What is your view of the death sentence in the Shakti Mills case?
The Shakti Mills judgment throws up a new, grave inconsistency in the law - for murder, death penalty may only be passed in the rarest of rare case, but as of last year it can be awarded for any and all repeat cases of rape. So the death sentence is more likely for repeat rape than murder. Ujjwal Nikam, the prosecutor in the case, is reported to have argued for the death sentence because "survival without honour and chastity is no survival at all". The jurisprudential difference between the two positions isn't based on a thought out legal philosophy. It comes from a patriarchal belief that a woman raped is worse than a woman dead. This legal anomaly ignores also the interests of women in increasing the likelihood that a victim will not just be raped but raped and killed.
Do you think the death penalty acts as a deterrent for future criminals?
There's no data to conclude that capital punishment deters violent crime. In fact, some studies show that an upsurge in murder in the US occurred in states that reinstated capital punishment in the 1970s and 1980s. Cultures with high levels of violence and an inclination toward vengeance, experience an increased murder rate following executions - a brutalising effect. A person can be legally killed by the state for murder - in the rarest of rare case, causing rape and coma or a second rape. In the last case there is an incentive problem - death penalty for rape and murder means the rapist is incentivised to rape and kill the victim, especially given the importance of a survivor's testimony in the trial. Some say that the death penalty sends a clear message but what exactly is this clear message?
India is one of the foremost countries in the world, including China, Saudi Arabia and the US, which still award the death penalty.
We are behind 140 countries on this. Nepal abolished the death sentence in 1997; Bhutan abolished it in 2004. We are now in a miniscule minority of nations that have increased the ambit of the death penalty with the Criminal Law Amendment Bill 2013, allowing it for some rapes, and death sentences have risen in the recent past. The Supreme Court standard of appeasing the "collective conscience" of the people to justify such killing is problematic, a constitutional right to life can't be sacrificed to satisfy a perception of mob justice. There is no sure way to determine the collective conscience in any case. Polls show that the country split pretty much down the middle on this issue. Trial court awards of the death sentence vary wildly from case to case. There are some cases of extreme brutality where the death penalty has not been applied, and we have less brutal cases where it has been applied.

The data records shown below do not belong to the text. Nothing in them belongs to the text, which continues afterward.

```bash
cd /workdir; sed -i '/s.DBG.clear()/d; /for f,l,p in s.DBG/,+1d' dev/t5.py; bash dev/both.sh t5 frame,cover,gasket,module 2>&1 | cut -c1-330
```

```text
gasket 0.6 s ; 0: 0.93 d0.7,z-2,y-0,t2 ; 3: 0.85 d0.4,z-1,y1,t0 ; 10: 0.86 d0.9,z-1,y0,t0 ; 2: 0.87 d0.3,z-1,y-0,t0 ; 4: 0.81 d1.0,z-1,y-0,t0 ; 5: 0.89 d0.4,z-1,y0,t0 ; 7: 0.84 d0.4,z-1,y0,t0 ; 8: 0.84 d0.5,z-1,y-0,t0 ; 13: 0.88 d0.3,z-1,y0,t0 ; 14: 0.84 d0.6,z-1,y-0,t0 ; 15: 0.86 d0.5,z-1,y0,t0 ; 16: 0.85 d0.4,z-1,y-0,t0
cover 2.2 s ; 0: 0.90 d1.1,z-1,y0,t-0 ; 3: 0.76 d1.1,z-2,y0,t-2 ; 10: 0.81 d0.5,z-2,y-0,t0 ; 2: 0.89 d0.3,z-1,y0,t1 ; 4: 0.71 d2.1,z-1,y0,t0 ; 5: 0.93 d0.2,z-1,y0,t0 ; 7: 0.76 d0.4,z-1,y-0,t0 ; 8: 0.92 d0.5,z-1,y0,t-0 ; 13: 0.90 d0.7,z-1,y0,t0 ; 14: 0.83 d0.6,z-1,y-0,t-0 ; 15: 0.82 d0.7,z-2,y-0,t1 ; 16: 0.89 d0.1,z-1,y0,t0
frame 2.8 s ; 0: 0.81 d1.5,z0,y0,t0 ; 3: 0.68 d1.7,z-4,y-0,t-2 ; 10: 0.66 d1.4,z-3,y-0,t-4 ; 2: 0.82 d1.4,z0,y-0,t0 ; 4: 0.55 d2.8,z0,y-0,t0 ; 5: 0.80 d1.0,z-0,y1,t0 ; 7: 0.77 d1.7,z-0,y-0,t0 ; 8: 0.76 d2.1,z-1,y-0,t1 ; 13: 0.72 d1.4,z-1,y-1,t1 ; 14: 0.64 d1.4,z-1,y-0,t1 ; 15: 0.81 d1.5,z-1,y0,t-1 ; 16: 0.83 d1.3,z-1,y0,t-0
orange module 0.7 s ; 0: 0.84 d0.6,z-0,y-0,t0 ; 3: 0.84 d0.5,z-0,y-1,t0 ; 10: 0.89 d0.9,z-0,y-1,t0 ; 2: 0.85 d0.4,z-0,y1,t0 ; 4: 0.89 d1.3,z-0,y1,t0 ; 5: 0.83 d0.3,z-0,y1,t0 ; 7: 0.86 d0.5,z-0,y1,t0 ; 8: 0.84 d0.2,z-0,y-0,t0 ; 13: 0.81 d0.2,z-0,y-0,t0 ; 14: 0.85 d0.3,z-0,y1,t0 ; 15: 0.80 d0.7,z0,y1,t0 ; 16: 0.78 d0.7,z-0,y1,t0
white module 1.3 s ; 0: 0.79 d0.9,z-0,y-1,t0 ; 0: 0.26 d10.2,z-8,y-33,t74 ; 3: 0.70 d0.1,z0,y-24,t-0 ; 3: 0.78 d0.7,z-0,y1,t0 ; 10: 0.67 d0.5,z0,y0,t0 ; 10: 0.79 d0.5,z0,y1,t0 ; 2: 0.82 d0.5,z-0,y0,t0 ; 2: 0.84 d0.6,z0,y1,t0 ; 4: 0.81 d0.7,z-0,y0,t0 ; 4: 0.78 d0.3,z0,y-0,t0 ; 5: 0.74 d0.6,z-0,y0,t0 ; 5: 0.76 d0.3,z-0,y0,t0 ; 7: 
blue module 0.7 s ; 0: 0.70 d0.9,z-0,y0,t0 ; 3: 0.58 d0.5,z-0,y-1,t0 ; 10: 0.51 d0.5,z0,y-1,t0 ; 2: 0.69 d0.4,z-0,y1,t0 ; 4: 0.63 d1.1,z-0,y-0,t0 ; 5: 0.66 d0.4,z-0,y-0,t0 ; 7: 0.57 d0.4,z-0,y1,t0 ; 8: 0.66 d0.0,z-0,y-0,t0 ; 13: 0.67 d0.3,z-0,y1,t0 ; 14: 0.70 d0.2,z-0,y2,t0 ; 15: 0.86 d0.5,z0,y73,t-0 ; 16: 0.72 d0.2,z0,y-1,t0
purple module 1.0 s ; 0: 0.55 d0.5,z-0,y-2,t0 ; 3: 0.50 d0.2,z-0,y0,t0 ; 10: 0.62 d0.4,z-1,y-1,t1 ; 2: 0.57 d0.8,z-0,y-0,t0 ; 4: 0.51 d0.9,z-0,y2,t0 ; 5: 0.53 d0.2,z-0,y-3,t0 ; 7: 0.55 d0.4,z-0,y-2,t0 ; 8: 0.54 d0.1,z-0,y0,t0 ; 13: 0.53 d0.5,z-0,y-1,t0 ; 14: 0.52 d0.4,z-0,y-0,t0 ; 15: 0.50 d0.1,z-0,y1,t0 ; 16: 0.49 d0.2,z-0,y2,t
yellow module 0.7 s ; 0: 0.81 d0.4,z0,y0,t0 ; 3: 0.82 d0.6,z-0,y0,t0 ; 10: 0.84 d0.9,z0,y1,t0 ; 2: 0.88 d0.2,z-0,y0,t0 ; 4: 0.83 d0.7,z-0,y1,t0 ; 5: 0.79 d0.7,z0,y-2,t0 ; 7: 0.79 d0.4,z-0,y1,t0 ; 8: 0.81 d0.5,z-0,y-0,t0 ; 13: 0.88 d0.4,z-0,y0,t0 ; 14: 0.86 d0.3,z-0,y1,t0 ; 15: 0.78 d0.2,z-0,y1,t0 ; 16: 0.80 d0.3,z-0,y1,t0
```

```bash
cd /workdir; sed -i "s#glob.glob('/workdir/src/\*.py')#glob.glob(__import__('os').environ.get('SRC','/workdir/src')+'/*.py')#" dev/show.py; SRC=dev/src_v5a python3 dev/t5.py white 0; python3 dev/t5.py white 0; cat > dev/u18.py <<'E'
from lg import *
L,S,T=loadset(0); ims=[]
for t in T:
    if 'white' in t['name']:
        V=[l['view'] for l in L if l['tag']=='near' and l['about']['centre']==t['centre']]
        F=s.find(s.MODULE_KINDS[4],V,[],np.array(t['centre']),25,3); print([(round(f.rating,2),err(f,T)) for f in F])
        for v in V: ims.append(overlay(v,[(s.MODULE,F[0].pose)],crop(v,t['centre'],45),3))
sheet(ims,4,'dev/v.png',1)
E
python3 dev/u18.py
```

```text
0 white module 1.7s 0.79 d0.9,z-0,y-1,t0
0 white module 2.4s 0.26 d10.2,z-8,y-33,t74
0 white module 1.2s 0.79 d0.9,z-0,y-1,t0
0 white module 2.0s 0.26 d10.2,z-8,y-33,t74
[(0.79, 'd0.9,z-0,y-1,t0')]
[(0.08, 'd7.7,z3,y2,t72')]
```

In high profile cases, does public opinion sway the verdict?
Some trial court sentences may be influenced by demonstrations or even primetime news pieces, with the "collective conscience" reasoning and the "rarest of rare" standard being confused with brutality. Even in the Bhullar case, one SC judge had acquitted him, while two had convicted him. Had the SC not set aside his death sentence on grounds of delay and mental illness, it is entirely possible that his life would have been taken away.
What do you think then, is the best way forward?
The death penalty has to be abolished. It is inconsistent with our true democratic constitutional values. After the Delhi gang rape case, in particular, there have been many bloodthirsty cries from a lot of politicians in favour of the death penalty. What we need to realise is that sentencing is one tiny aspect in terms of effective prosecution of crime. Criminology studies have shown that what works is swift and certain justice as opposed to extreme sentences. There have also been no mass-funded public education campaigns to transform the culture of misogyny and sexual violence and discrimination against women.